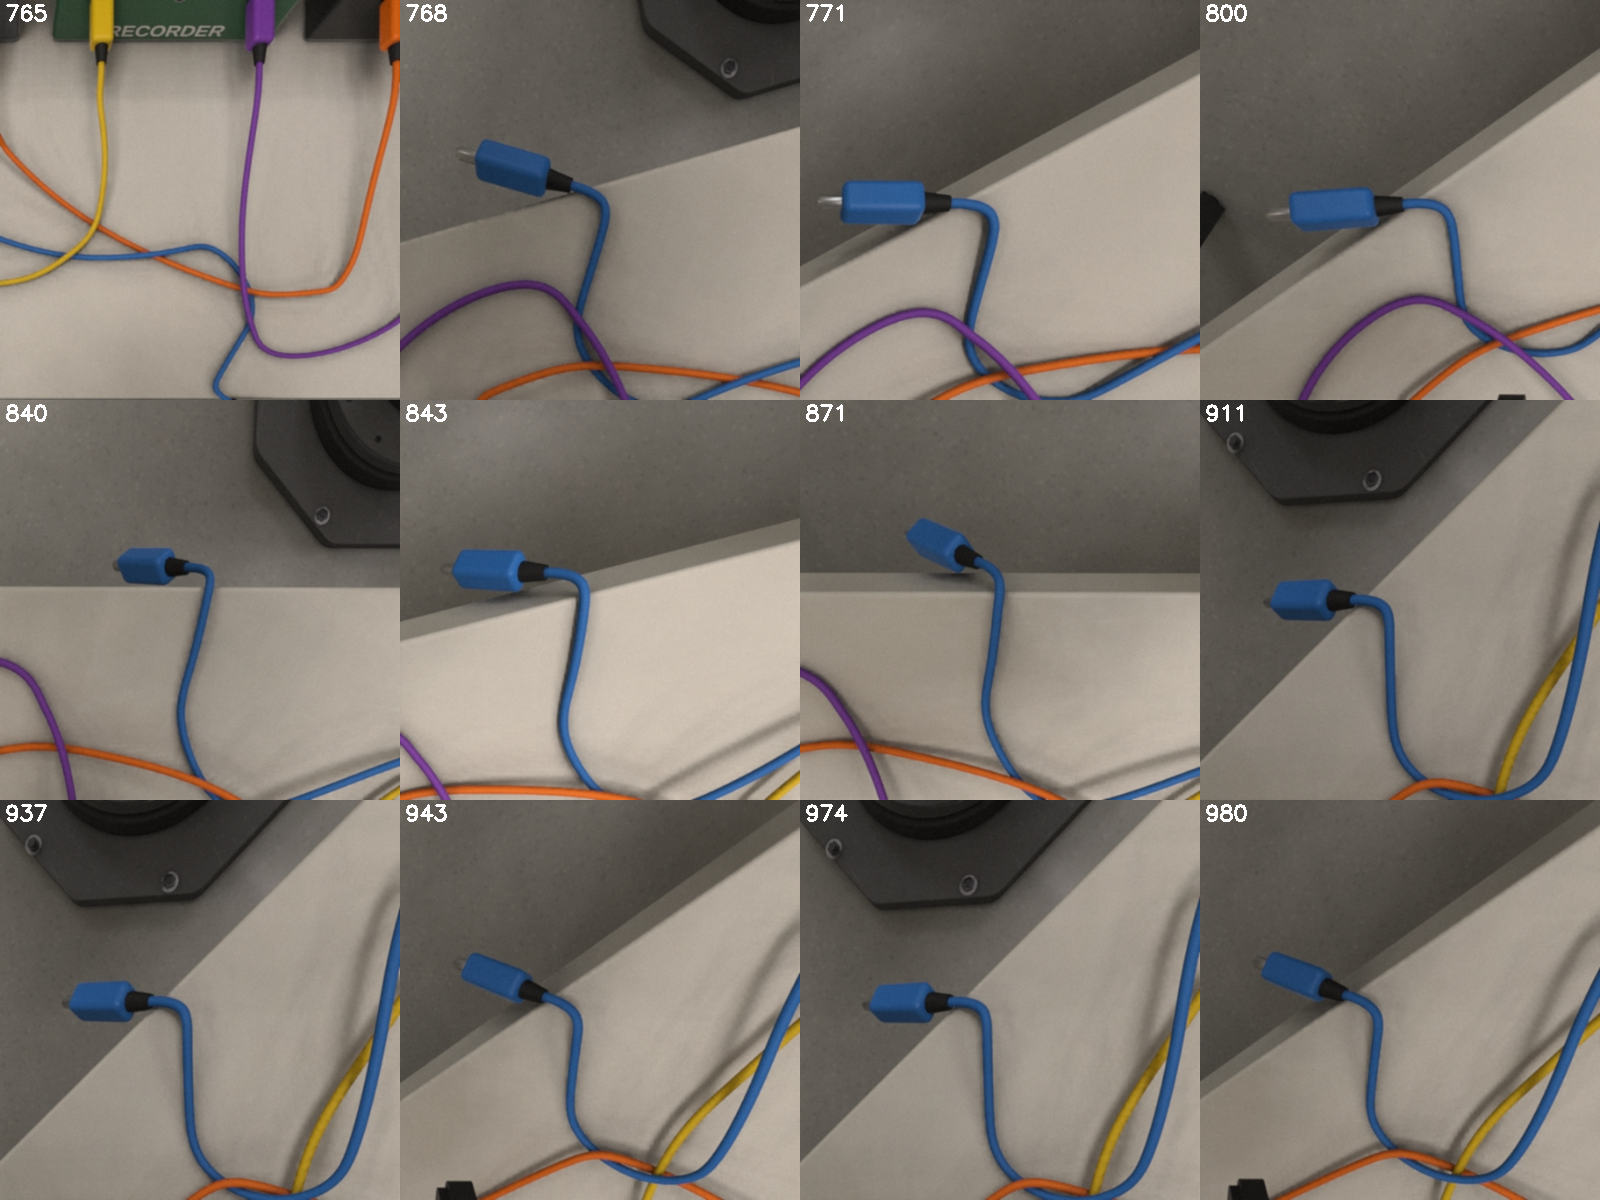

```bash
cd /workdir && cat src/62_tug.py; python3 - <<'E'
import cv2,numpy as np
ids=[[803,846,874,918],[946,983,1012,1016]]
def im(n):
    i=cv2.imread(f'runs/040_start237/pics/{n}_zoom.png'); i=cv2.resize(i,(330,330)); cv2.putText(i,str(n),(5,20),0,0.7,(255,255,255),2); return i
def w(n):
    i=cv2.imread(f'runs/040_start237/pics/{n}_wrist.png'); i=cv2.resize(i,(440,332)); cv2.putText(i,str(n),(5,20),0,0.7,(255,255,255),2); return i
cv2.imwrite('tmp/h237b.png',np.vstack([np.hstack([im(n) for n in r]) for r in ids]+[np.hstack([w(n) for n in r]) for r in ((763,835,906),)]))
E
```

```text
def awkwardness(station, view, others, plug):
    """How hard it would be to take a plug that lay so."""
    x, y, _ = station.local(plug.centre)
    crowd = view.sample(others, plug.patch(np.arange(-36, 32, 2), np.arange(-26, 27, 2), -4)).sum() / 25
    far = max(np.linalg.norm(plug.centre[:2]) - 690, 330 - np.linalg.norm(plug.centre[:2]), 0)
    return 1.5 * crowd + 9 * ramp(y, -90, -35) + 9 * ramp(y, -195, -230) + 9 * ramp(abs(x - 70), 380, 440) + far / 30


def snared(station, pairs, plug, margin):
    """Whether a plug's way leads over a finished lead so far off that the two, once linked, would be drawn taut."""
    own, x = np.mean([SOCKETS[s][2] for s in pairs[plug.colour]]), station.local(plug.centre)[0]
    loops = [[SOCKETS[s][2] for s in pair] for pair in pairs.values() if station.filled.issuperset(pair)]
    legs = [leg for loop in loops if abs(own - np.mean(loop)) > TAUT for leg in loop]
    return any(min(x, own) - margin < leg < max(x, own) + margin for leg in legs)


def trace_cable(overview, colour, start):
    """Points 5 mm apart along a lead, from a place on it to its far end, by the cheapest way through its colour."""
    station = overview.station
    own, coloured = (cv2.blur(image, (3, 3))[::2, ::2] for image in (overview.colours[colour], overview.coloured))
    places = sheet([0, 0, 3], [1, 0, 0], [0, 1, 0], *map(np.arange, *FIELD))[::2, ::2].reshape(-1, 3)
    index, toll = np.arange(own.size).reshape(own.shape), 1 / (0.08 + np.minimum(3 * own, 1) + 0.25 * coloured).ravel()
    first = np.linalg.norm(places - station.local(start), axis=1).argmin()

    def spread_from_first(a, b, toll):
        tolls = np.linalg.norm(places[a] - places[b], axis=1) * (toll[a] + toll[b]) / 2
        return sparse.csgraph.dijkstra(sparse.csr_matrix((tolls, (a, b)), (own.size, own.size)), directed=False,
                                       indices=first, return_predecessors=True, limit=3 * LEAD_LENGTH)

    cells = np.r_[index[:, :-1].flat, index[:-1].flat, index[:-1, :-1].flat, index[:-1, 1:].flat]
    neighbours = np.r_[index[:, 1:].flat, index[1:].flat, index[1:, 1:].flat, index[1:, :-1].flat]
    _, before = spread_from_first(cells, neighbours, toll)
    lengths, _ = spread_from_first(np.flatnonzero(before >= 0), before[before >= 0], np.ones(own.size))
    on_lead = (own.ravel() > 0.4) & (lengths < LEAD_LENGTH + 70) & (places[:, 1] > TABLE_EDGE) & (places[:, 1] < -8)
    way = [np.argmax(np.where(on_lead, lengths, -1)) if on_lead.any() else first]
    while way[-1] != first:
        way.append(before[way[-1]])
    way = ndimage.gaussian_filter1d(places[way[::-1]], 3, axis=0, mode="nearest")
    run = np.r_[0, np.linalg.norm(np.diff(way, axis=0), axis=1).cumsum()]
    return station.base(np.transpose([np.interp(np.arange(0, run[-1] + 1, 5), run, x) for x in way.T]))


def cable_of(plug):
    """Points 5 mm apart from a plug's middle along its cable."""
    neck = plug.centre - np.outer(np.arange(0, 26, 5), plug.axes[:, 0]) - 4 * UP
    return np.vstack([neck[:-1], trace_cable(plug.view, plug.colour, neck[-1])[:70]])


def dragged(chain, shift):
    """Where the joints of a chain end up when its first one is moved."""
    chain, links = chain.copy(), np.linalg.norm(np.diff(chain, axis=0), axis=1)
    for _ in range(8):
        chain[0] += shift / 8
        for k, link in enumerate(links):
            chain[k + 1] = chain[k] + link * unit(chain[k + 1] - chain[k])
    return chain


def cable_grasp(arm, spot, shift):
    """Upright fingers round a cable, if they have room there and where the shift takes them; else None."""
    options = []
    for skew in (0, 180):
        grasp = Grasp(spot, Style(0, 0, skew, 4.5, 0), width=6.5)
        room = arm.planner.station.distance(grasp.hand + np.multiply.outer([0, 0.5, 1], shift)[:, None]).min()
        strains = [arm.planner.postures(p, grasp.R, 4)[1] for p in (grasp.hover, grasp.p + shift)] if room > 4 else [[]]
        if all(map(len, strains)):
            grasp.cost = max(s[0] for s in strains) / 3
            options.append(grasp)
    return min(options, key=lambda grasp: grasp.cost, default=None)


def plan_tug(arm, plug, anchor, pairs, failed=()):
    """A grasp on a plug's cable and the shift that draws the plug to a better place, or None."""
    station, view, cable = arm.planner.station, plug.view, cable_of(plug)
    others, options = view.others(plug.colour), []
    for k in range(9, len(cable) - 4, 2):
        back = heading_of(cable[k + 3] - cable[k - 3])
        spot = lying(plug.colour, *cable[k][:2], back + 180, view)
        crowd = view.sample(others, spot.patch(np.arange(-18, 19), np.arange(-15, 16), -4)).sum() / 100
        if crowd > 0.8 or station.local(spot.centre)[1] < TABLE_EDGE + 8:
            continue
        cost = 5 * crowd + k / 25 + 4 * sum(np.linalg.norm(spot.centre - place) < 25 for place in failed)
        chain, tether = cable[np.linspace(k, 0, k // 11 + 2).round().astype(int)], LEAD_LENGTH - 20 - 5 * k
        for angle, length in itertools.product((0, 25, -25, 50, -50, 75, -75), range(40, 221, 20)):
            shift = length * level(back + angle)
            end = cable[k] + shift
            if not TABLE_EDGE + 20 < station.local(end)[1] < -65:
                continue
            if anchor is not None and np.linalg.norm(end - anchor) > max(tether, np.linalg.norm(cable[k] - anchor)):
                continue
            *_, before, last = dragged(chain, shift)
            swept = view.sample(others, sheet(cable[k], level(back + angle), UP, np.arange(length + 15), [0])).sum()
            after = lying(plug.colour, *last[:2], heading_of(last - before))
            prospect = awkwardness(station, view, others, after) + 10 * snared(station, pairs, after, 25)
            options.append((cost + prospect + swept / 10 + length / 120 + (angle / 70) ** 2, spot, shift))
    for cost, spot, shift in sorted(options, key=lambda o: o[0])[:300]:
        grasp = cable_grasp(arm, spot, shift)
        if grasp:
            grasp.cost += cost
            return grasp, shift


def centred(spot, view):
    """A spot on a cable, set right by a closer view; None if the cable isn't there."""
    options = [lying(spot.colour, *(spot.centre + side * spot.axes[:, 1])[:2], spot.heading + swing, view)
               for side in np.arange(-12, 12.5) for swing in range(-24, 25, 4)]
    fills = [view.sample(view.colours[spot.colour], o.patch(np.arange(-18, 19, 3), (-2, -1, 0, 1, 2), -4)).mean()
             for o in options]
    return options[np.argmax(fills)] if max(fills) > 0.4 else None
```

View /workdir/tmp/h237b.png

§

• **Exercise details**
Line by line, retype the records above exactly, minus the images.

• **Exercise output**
```bash
cd /workdir && cat src/62_tug.py; python3 - <<'E'
import cv2,numpy as np
ids=[[803,846,874,918],[946,983,1012,1016]]
def im(n):
    i=cv2.imread(f'runs/040_start237/pics/{n}_zoom.png'); i=cv2.resize(i,(330,330)); cv2.putText(i,str(n),(5,20),0,0.7,(255,255,255),2); return i
def w(n):
    i=cv2.imread(f'runs/040_start237/pics/{n}_wrist.png'); i=cv2.resize(i,(440,332)); cv2.putText(i,str(n),(5,20),0,0.7,(255,255,255),2); return i
cv2.imwrite('tmp/h237b.png',np.vstack([np.hstack([im(n) for n in r]) for r in ids]+[np.hstack([w(n) for n in r]) for r in ((763,835,906),)]))
E
```

```text
def awkwardness(station, view, others, plug):
    """How hard it would be to take a plug that lay so."""
    x, y, _ = station.local(plug.centre)
    crowd = view.sample(others, plug.patch(np.arange(-36, 32, 2), np.arange(-26, 27, 2), -4)).sum() / 25
    far = max(np.linalg.norm(plug.centre[:2]) - 690, 330 - np.linalg.norm(plug.centre[:2]), 0)
    return 1.5 * crowd + 9 * ramp(y, -90, -35) + 9 * ramp(y, -195, -230) + 9 * ramp(abs(x - 70), 380, 440) + far / 30


def snared(station, pairs, plug, margin):
    """Whether a plug's way leads over a finished lead so far off that the two, once linked, would be drawn taut."""
    own, x = np.mean([SOCKETS[s][2] for s in pairs[plug.colour]]), station.local(plug.centre)[0]
    loops = [[SOCKETS[s][2] for s in pair] for pair in pairs.values() if station.filled.issuperset(pair)]
    legs = [leg for loop in loops if abs(own - np.mean(loop)) > TAUT for leg in loop]
    return any(min(x, own) - margin < leg < max(x, own) + margin for leg in legs)


def trace_cable(overview, colour, start):
    """Points 5 mm apart along a lead, from a place on it to its far end, by the cheapest way through its colour."""
    station = overview.station
    own, coloured = (cv2.blur(image, (3, 3))[::2, ::2] for image in (overview.colours[colour], overview.coloured))
    places = sheet([0, 0, 3], [1, 0, 0], [0, 1, 0], *map(np.arange, *FIELD))[::2, ::2].reshape(-1, 3)
    index, toll = np.arange(own.size).reshape(own.shape), 1 / (0.08 + np.minimum(3 * own, 1) + 0.25 * coloured).ravel()
    first = np.linalg.norm(places - station.local(start), axis=1).argmin()

    def spread_from_first(a, b, toll):
        tolls = np.linalg.norm(places[a] - places[b], axis=1) * (toll[a] + toll[b]) / 2
        return sparse.csgraph.dijkstra(sparse.csr_matrix((tolls, (a, b)), (own.size, own.size)), directed=False,
                                       indices=first, return_predecessors=True, limit=3 * LEAD_LENGTH)

    cells = np.r_[index[:, :-1].flat, index[:-1].flat, index[:-1, :-1].flat, index[:-1, 1:].flat]
    neighbours = np.r_[index[:, 1:].flat, index[1:].flat, index[1:, 1:].flat, index[1:, :-1].flat]
    _, before = spread_from_first(cells, neighbours, toll)
    lengths, _ = spread_from_first(np.flatnonzero(before >= 0), before[before >= 0], np.ones(own.size))
    on_lead = (own.ravel() > 0.4) & (lengths < LEAD_LENGTH + 70) & (places[:, 1] > TABLE_EDGE) & (places[:, 1] < -8)
    way = [np.argmax(np.where(on_lead, lengths, -1)) if on_lead.any() else first]
    while way[-1] != first:
        way.append(before[way[-1]])
    way = ndimage.gaussian_filter1d(places[way[::-1]], 3, axis=0, mode="nearest")
    run = np.r_[0, np.linalg.norm(np.diff(way, axis=0), axis=1).cumsum()]
    return station.base(np.transpose([np.interp(np.arange(0, run[-1] + 1, 5), run, x) for x in way.T]))


def cable_of(plug):
    """Points 5 mm apart from a plug's middle along its cable."""
    neck = plug.centre - np.outer(np.arange(0, 26, 5), plug.axes[:, 0]) - 4 * UP
    return np.vstack([neck[:-1], trace_cable(plug.view, plug.colour, neck[-1])[:70]])


def dragged(chain, shift):
    """Where the joints of a chain end up when its first one is moved."""
    chain, links = chain.copy(), np.linalg.norm(np.diff(chain, axis=0), axis=1)
    for _ in range(8):
        chain[0] += shift / 8
        for k, link in enumerate(links):
            chain[k + 1] = chain[k] + link * unit(chain[k + 1] - chain[k])
    return chain


def cable_grasp(arm, spot, shift):
    """Upright fingers round a cable, if they have room there and where the shift takes them; else None."""
    options = []
    for skew in (0, 180):
        grasp = Grasp(spot, Style(0, 0, skew, 4.5, 0), width=6.5)
        room = arm.planner.station.distance(grasp.hand + np.multiply.outer([0, 0.5, 1], shift)[:, None]).min()
        strains = [arm.planner.postures(p, grasp.R, 4)[1] for p in (grasp.hover, grasp.p + shift)] if room > 4 else [[]]
        if all(map(len, strains)):
            grasp.cost = max(s[0] for s in strains) / 3
            options.append(grasp)
    return min(options, key=lambda grasp: grasp.cost, default=None)


def plan_tug(arm, plug, anchor, pairs, failed=()):
    """A grasp on a plug's cable and the shift that draws the plug to a better place, or None."""
    station, view, cable = arm.planner.station, plug.view, cable_of(plug)
    others, options = view.others(plug.colour), []
    for k in range(9, len(cable) - 4, 2):
        back = heading_of(cable[k + 3] - cable[k - 3])
        spot = lying(plug.colour, *cable[k][:2], back + 180, view)
        crowd = view.sample(others, spot.patch(np.arange(-18, 19), np.arange(-15, 16), -4)).sum() / 100
        if crowd > 0.8 or station.local(spot.centre)[1] < TABLE_EDGE + 8:
            continue
        cost = 5 * crowd + k / 25 + 4 * sum(np.linalg.norm(spot.centre - place) < 25 for place in failed)
        chain, tether = cable[np.linspace(k, 0, k // 11 + 2).round().astype(int)], LEAD_LENGTH - 20 - 5 * k
        for angle, length in itertools.product((0, 25, -25, 50, -50, 75, -75), range(40, 221, 20)):
            shift = length * level(back + angle)
            end = cable[k] + shift
            if not TABLE_EDGE + 20 < station.local(end)[1] < -65:
                continue
            if anchor is not None and np.linalg.norm(end - anchor) > max(tether, np.linalg.norm(cable[k] - anchor)):
                continue
            *_, before, last = dragged(chain, shift)
            swept = view.sample(others, sheet(cable[k], level(back + angle), UP, np.arange(length + 15), [0])).sum()
            after = lying(plug.colour, *last[:2], heading_of(last - before))
            prospect = awkwardness(station, view, others, after) + 10 * snared(station, pairs, after, 25)
            options.append((cost + prospect + swept / 10 + length / 120 + (angle / 70) ** 2, spot, shift))
    for cost, spot, shift in sorted(options, key=lambda o: o[0])[:300]:
        grasp = cable_grasp(arm, spot, shift)
        if grasp:
            grasp.cost += cost
            return grasp, shift


def centred(spot, view):
    """A spot on a cable, set right by a closer view; None if the cable isn't there."""
    options = [lying(spot.colour, *(spot.centre + side * spot.axes[:, 1])[:2], spot.heading + swing, view)
               for side in np.arange(-12, 12.5) for swing in range(-24, 25, 4)]
    fills = [view.sample(view.colours[spot.colour], o.patch(np.arange(-18, 19, 3), (-2, -1, 0, 1, 2), -4)).mean()
             for o in options]
    return options[np.argmax(fills)] if max(fills) > 0.4 else None
```

View /workdir/tmp/h237b.png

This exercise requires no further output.